The Friese Wouden is a region typified by a dense tree population and alders. The area has an intriguing past. Enthusiasts of nature and cultural history will have the time of their lives. The Nationaal Landschap De Noardlike Fryske Wâlden is very suitable for cycling and walking enthusiasts. If you enjoy gardens, the region boasts many that are designed by famous landscape gardener, Roodbaard. You can also explore the largely undiscovered nature of the area ”t Bûtenfjild’, along a route designed for electric-only boats. Below, we have listed the highlights of a day out in the Frisian Woodlands, with some interesting snippets of info. Take a look at the museumpage for the musea nearby.

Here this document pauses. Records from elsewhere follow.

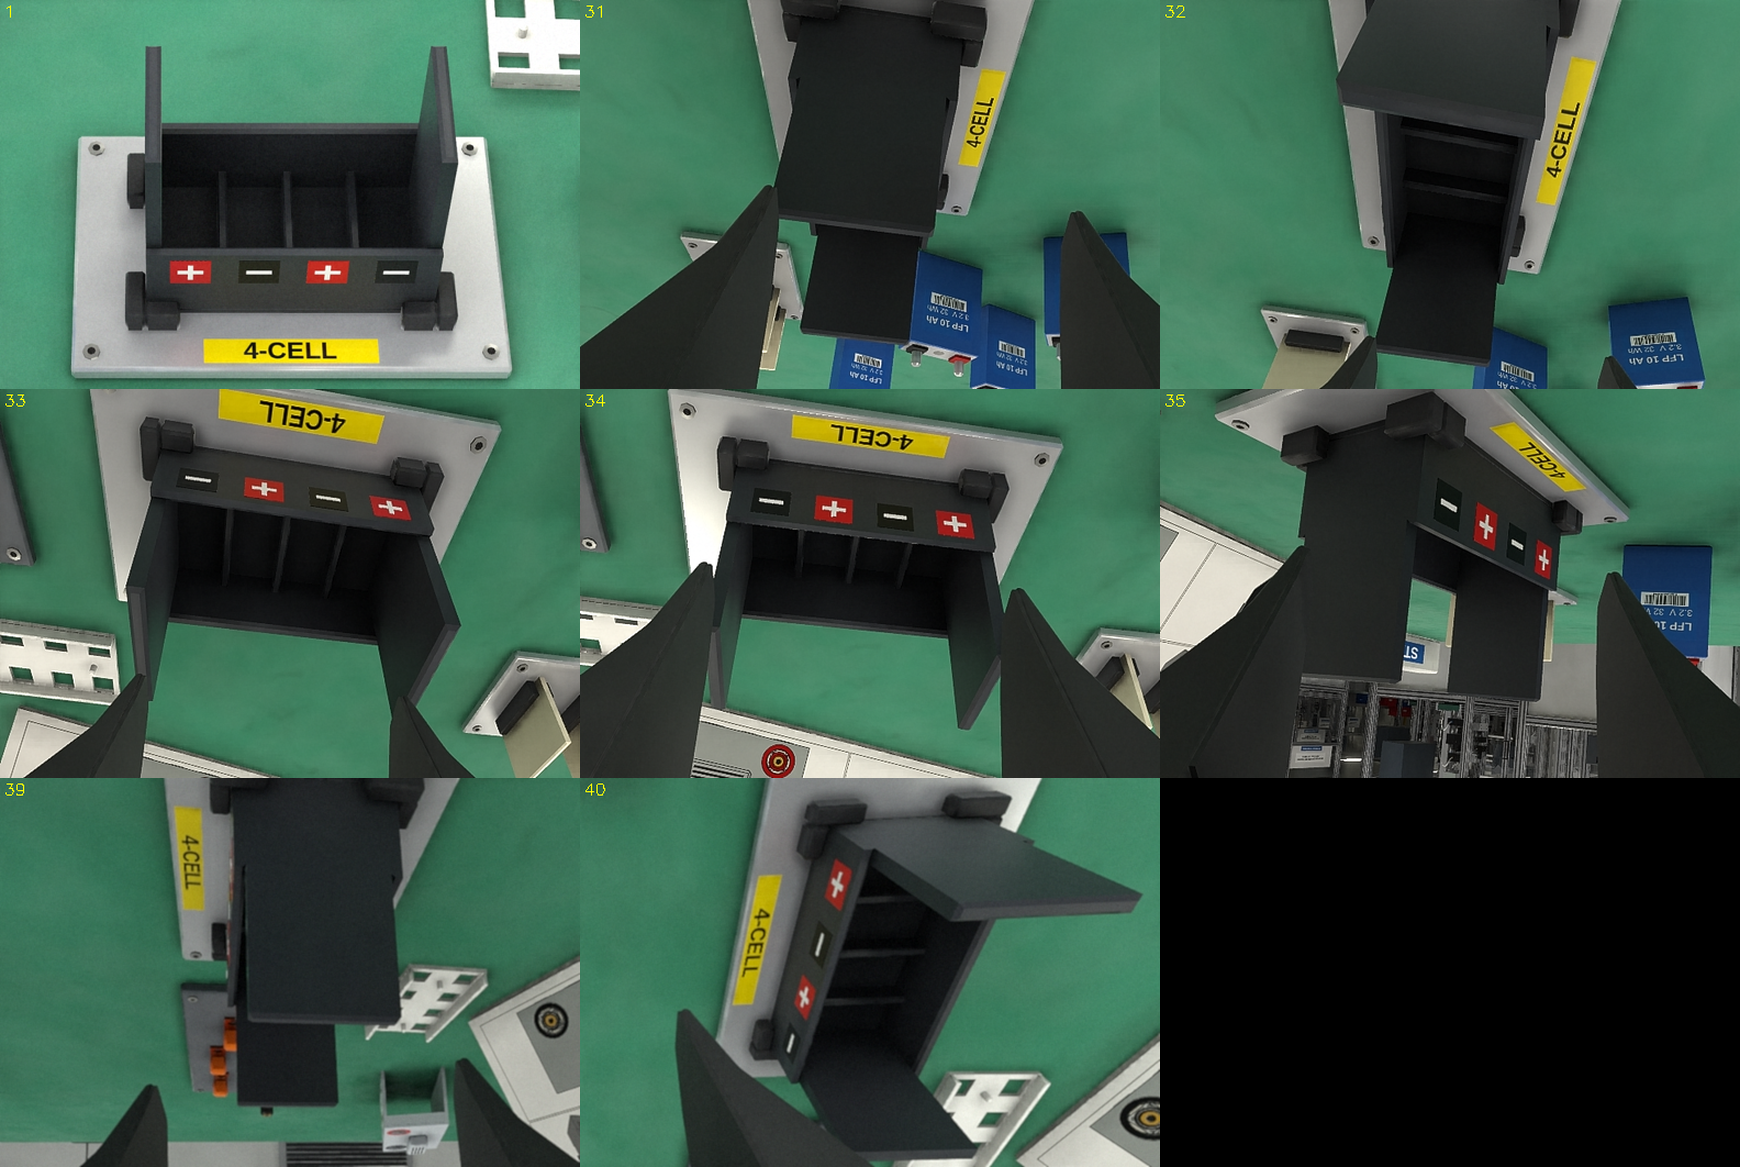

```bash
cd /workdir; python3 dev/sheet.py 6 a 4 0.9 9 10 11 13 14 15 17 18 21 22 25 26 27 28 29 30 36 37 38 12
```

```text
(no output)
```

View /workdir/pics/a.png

Culture in the Frisian Woodland

The Friese Wouden was once a region where workers dug peat under appalling conditions. As soon as the peat was exhausted, the investors simply left the unemployed workers behind. Left with nothing, and in extreme poverty, they built their own huts. Entire families were housed in turf covered huts and sheds. They looked after themselves, they didn’t care for anybody, and nobody cared for them. Decades later, the evangelists and pastors arrived to care for these moorland residents. Step by step, or rather stone by stone, houses, schools, and eventually entire villages were built by the moorland residents. This typifies the current residents of the Friese Wouden, still referred to as ‘Wâldpiken’: full of spirit, just a bit different, and occasionally somewhat cantankerous. A Wâldpik would always prefer to be a small employer rather than an important employee.

Commercial character
Wherever you look in the region, you will see things for sale at the side of the road, from unmanned stalls selling small items that ask the purchaser to leave money in a small pot, to a variety of home businesses.

Old money: Staten and Stinzen (Frisian estates and stone built houses)
When poverty ruled the countryside, estates and stone-built houses were symbols of wealth in Friesland. A large number of these magnificent buildings are now gone. However, a number of estates and stone-built houses remain. Some are “hidden” in beautiful parks, such as those in the Roodbaard gardens by architects Vlaskamp and Roodbaard. Read more about Staten and Stinzen.


Dam Jaarsma folk stories
Dam Jaarsma collected almost 17,000 folk stories. This made him the most prolific collector in the Netherlands and amongst the top three in Europe! His collection is priceless, and a part of it is displayed in the stories room in his hometown of Eastermar, as well as on walking and cycling routes throughout the region. Ask for your free route maps by the closest information point, or book a guided tour by calling: +31657335269 or e-mail

Fishing and cycling in the Frisian Woodland

Fishing: pingo ruins
You almost never see them, but there are around 300 in this region. Circular shaped craters, remnants of the ice age. They are excellent for fishing in. Have you discovered one? Then ask the farmer if you can cross his property to get to the pingo. You can also fish along the Prinses Margrietkanaal (canal), from one the many fishing piers or at Forelvijver de Pingo in Twijzelerheide and De Forelpoel in Kollumerzwaag.


A cycle path network has been laid out throughout the area. De Noardlike Fryske Wâlden has a special 127-km cycle route for those who really want to get to know the region. Some lovely places to take a break are Bergumermeer, De Leyen and Burgum.


Bûtenfjild is in Trynwâlden, nearby the city of Leeuwarden and it ‘s name is Frisian for ‘the outside field’. From 2017 a route for electric-only boats is operational in this as-yet undiscovered area. Besides boating, the area is also ideal for walkers and cyclists, so visit the walking page for a route.

Botanical garden De Kruidhof

Wander until your heart’s content in De Kruidhof, botanical gardens, which comprise of no less than 17 gardens with different themes and represent the largest botanical collection of medicinal herbs in Western Europe. There are, of course, plenty of ornamental plants available, but also large numbers of plants that are used in food. There is, for example, a border dedicated to a variety of herbs used in the secret recipe of the herbal drink, Berenburg. You will immediately recognise the unmistakable aroma of sage, thyme and lavender drifting from the kitchen herb garden. The ‘Fruithof’ features around 300 different types of fruit including a few special regional varieties. Agricultural crops grown during bygone days in the Friese Wouden can be found in the ‘cultuurgewassentuin’ (garden of cultural crops). The herbs on display in De Kruidhof can be purchased fresh for home use. Nice to know: your entrance ticket not only includes admission to the botanical gardens, it is also valid for the Ice Age Museum.